I was a student in the UK, when British Aerospace (the guys who mak(d)e Rolls Royce) decided to move some x thousand jobs to Taiwan or some such place. And there was a toon in the Guardian the next morning. Two workers at a fence which reads ” you are here, your job is 5000 miles away” or something very similar. There was a pathos to the cartoon that stuck in my mind and stayed for all these years.
Today I read this really interesting Op-Ed in the New York Times. Basically talking about white collared jobs that have moved to India and China. And talking about how globalisation would harm the American economy.
t’s funny, the world economy has almost turned a full circle.
as a student in the late 1980’s the burning issue was globalisation. How 1st world companies (primarily American) were going to come into our countries, and their products and product lines going to kill our manufacturing. How jobs were going to disappear, and how a skilled workforce would become deskilled labour. And how collective intelligence and wisdom would die away.
It happened.
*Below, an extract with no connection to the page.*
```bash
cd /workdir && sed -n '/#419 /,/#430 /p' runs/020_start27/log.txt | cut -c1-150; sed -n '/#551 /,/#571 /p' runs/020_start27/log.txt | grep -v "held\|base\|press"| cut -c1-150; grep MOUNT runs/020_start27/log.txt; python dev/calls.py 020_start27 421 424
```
In India and elsewhere. The early 1990’s saw liberalisation of the economy. Saw the coming in of foreign companies. Saw the death of some old time companies and brands, and saw unemployment in key sectors. but we were told – being efficient is part of the magic mantra to success and development. And we bought that argument. Didn’t have a choice. The US government with its super301, the World Bank and the IMF with a gun to one’s head – you had no choice but to agree.
Today the burning topic is globalisation. But the jobs being talked about are American jobs. The trouble is you (one) can’t have it both ways. Can’t have the world opening its doors to your (one’s) products, industries and businesses. And refuse to reciprocate.
What you are seeing today is the culmination of the (in)famous Uruguay round of GATT negotiations, where free trade in services was pushed down the third world’s throat. Presumably the aim was to get major western Insurance, banking companies the right to compete in our markets.
Today countries like India and China providing services to companies elsewhere. Cost efficient services. It will be very difficult if not impossible for any one to really restrict the flow of services.
The solution may be neither unionisation nor protectionism. The solution probably is to provide more cost efficient services. One probable of way of doing that is to get US prices down to the 1950’s level. Another is to stop consuming so much. If the average middle class Indian or Chinese consumed as much as the average middle class American does, there would be no resources in the world.